Un video que circuló recientemente en las redes sociales muestra a una mujer kurda y sus hijos viviendo en condiciones de evidente privación. Dos mujeres ezidis se les acercan con ropa, juguetes y golosinas; sin embargo, se encuentran con una mujer que, en lugar de aceptar el acto de bondad, les pregunta si son musulmanas y comienza a rechazar las donaciones al descubrir que son ezidis.
Este incidente no es aislado ni nuevo para los ezidis. Es un ejemplo de cómo los kurdos han tratado históricamente a los ezidis, las mismas personas de las que se apartaron (en parte) al convertirse al Islam. El mismo “gen original”, que alguna vez formó parte de su comunidad, ahora se considera inferior e incluso peligroso. Historias similares son comunes entre los ezidis. Al visitar vecinos musulmanes, los ezidis relatan que la comida servida en platos compartidos —¡incluso las porciones que no habían tocado!— se tiraba después de que se iban, junto con los platos utilizados. El mensaje era claro: en un contexto social musulmán, la presencia ezidi se consideraba algo “impuro”.
Este comportamiento no surge de forma espontánea. Refleja una jerarquía social profundamente arraigada en la que los ezidis, seguidores de Sharfadin, una de las religiones más antiguas del mundo, son tratados como moral y socialmente inferiores. Esta percepción se ha mantenido durante siglos y continúa moldeando las interacciones cotidianas de los ezidis.

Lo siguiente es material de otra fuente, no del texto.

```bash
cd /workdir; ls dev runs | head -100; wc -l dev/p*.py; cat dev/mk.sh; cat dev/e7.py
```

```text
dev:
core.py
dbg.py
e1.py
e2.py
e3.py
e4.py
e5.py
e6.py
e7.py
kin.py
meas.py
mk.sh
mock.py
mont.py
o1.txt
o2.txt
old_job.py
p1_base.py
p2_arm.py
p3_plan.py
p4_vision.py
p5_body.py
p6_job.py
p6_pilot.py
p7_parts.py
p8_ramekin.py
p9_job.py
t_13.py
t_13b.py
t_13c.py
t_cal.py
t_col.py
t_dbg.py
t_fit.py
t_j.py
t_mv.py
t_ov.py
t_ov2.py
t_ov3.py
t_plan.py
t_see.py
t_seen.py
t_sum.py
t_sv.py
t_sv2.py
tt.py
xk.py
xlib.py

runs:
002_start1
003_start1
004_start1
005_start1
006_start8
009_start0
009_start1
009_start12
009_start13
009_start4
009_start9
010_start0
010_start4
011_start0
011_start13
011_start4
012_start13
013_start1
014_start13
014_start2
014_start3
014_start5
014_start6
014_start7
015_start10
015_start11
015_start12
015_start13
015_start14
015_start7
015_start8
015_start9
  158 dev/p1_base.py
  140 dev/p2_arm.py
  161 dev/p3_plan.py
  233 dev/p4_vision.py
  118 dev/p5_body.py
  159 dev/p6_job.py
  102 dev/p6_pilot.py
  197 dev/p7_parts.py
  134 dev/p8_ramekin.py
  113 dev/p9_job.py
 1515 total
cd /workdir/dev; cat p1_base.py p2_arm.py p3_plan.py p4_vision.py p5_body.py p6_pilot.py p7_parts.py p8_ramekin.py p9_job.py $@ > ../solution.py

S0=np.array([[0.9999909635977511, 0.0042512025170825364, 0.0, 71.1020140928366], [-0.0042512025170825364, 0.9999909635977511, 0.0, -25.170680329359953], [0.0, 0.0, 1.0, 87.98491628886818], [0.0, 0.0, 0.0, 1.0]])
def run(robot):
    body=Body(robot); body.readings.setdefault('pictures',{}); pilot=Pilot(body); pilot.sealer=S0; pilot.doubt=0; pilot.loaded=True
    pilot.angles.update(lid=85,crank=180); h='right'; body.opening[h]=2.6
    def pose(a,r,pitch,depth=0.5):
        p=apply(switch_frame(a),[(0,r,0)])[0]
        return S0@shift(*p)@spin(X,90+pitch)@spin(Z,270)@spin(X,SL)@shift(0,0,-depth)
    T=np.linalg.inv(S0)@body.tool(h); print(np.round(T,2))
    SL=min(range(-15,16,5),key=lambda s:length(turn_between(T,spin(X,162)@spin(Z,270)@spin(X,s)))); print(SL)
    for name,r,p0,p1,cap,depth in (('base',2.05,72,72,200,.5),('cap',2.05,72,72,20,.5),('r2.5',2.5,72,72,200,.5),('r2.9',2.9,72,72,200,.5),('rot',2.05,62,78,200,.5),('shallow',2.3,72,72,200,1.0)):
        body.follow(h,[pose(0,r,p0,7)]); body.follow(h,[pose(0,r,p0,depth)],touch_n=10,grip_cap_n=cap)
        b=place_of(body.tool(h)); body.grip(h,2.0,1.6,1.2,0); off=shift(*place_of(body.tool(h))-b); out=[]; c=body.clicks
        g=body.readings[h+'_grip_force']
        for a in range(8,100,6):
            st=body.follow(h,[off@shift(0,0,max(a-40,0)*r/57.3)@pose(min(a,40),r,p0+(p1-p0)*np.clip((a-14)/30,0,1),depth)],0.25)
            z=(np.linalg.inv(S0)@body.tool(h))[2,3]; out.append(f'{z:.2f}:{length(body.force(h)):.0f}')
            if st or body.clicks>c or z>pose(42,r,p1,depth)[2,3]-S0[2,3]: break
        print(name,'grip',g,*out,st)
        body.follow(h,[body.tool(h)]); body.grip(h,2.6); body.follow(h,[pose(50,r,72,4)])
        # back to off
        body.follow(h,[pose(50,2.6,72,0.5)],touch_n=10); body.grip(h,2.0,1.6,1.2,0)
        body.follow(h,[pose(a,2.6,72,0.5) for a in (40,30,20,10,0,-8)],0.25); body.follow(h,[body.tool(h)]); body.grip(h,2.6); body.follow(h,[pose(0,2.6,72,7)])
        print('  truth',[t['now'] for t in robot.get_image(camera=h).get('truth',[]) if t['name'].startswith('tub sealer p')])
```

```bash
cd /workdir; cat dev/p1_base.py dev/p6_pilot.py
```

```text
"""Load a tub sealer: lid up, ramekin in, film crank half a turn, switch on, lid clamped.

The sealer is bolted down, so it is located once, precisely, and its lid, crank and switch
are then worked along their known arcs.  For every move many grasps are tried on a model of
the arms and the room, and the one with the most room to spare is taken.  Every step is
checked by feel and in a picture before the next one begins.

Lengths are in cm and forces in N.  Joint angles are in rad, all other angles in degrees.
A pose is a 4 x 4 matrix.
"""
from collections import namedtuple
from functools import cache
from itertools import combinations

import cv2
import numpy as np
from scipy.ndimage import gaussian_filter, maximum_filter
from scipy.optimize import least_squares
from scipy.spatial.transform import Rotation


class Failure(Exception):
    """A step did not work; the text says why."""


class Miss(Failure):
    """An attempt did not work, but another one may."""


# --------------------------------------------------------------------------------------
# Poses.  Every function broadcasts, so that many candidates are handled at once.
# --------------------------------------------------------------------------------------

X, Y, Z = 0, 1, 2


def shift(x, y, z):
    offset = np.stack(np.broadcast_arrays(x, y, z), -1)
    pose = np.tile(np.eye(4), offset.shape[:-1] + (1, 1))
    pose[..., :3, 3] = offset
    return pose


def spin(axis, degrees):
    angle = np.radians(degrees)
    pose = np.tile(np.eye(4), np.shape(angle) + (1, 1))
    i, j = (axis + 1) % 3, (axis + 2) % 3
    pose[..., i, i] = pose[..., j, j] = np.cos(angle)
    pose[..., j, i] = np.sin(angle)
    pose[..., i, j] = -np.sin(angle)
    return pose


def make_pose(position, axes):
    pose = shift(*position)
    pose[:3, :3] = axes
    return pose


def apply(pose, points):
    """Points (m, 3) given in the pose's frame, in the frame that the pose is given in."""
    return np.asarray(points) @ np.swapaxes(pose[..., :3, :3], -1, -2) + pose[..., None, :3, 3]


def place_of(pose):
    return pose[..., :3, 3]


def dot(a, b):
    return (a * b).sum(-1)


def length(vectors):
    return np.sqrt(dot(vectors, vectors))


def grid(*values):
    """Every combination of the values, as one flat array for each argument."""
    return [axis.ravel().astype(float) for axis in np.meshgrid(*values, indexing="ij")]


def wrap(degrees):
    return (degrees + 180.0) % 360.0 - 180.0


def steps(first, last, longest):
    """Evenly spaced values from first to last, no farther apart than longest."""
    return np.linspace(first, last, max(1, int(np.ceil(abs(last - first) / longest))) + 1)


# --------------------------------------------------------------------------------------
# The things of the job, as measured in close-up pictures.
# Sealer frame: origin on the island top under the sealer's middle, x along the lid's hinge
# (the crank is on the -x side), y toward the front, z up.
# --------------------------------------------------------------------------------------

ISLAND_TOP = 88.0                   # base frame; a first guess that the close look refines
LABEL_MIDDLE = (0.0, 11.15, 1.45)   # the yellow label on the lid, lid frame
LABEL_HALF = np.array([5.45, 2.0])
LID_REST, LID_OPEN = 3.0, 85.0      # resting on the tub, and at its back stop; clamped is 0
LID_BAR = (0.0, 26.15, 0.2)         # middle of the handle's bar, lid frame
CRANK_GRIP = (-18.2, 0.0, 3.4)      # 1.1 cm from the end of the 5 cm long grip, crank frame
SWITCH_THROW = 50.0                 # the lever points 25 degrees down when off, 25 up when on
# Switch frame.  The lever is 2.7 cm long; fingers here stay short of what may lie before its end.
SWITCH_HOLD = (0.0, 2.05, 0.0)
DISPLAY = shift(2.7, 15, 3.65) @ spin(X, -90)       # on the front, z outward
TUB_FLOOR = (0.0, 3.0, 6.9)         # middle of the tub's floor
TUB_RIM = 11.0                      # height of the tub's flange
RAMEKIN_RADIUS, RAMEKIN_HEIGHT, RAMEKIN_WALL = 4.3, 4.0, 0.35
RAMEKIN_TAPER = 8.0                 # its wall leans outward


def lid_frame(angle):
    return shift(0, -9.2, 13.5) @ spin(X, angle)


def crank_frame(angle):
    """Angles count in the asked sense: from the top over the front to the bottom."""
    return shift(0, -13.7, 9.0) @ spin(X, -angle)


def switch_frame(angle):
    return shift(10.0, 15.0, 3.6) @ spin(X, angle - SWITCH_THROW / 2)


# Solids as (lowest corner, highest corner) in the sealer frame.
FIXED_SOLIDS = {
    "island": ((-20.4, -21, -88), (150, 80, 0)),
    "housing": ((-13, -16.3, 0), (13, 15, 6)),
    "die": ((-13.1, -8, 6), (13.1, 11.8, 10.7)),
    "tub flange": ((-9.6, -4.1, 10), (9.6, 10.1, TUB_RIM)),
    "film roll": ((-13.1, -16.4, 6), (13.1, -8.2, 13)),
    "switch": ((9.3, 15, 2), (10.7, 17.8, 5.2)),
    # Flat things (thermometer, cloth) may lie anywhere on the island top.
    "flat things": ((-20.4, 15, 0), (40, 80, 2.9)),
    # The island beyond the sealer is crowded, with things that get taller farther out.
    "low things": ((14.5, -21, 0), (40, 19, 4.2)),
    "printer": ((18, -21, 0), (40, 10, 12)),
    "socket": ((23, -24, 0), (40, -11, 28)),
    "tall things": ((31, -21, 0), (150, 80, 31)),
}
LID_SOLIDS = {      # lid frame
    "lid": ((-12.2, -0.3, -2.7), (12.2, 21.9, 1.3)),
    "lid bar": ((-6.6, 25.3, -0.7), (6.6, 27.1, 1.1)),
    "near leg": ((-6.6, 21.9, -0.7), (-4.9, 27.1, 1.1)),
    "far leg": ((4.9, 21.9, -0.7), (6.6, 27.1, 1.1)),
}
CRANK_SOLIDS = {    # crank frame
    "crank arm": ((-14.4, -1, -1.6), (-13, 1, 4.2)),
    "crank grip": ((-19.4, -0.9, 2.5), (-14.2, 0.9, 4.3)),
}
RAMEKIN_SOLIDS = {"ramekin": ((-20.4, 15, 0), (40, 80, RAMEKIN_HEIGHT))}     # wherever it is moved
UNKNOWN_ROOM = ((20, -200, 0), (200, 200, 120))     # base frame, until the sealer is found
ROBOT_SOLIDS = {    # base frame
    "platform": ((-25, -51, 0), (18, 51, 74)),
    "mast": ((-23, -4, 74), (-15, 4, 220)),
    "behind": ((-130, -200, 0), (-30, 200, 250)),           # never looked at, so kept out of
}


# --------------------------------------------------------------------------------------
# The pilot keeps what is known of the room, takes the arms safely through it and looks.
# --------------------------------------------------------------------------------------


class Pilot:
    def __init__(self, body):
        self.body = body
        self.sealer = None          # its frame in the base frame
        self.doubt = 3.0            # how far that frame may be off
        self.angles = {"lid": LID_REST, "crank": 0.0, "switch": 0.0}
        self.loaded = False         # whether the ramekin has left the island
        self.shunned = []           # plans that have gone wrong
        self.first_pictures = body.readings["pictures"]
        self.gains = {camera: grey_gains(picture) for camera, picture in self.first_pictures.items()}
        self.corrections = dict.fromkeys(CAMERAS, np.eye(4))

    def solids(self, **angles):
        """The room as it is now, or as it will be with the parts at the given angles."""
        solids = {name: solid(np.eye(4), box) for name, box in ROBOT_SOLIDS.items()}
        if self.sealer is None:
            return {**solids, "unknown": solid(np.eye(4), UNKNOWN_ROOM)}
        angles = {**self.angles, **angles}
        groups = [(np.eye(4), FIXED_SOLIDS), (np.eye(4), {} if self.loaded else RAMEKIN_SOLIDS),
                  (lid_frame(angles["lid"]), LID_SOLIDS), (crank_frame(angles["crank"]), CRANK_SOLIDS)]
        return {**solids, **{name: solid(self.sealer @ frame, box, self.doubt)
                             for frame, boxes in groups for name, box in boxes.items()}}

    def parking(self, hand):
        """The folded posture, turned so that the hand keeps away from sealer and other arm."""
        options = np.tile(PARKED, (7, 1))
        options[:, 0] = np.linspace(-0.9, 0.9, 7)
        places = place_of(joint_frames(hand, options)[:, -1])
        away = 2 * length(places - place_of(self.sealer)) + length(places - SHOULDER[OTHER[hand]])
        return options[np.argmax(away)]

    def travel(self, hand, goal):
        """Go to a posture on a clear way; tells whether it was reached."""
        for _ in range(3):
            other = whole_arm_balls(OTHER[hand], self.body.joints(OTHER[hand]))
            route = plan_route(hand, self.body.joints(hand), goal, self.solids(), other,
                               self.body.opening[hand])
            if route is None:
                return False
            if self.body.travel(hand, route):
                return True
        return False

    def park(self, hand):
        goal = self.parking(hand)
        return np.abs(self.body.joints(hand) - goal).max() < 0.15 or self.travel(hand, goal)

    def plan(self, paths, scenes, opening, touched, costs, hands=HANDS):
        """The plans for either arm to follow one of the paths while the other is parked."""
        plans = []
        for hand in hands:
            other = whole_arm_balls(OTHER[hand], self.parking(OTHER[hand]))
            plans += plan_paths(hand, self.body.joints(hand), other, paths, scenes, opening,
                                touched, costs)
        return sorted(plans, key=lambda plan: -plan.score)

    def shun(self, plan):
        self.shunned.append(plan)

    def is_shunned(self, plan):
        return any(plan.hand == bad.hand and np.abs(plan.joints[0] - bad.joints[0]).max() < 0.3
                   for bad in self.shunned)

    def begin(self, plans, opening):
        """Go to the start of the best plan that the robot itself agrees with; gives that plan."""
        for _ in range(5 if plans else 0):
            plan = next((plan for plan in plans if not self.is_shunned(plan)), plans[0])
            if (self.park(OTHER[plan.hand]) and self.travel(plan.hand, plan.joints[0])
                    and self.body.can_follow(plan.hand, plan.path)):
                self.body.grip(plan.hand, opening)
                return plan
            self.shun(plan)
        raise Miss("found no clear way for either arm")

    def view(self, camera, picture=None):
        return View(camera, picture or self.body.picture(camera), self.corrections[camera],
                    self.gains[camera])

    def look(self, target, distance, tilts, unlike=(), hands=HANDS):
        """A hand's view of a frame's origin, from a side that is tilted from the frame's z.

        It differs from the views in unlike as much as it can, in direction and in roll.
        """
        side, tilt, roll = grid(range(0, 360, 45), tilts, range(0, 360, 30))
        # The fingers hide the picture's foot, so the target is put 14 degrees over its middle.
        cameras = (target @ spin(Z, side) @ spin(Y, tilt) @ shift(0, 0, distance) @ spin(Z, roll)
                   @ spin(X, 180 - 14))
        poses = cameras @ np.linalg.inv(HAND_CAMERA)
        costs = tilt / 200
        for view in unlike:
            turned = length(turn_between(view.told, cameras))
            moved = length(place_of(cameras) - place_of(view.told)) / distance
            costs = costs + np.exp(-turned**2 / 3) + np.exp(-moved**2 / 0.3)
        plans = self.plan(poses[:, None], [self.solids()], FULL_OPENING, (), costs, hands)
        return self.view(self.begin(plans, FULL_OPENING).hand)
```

La lógica es familiar. Es la misma visión del mundo que permitió la violencia y el despojo de 1915, cuando los ezidis fueron asesinados, saqueados, expulsados de sus hogares y sus tumbas profanadas en busca de oro. No fueron actos aleatorios. Fueron socialmente permitidos porque los ezidis no eran considerados iguales.
Tras la difusión del video, apareció una segunda grabación en la que la mujer emitía lo que se presentó como “una disculpa”. Muchos espectadores no quedaron convencidos. El tono parecía forzado, la responsabilidad ausente. Para quienes lo vieron, se leía menos como una reflexión y más como control de daños ante la reacción pública.
Lo que las imágenes revelan finalmente no es la pobreza individual, sino la persistencia de la jerarquía. Incluso cuando los ezidis son quienes ofrecen ayuda, se enfrentan a discriminación y hostilidad. Aun así, a pesar de la indignante reacción de la mujer musulmana, las mujeres ezidis en el video continúan interactuando, explicándose, defendiendo sus intenciones e intentando hablarle con lógica.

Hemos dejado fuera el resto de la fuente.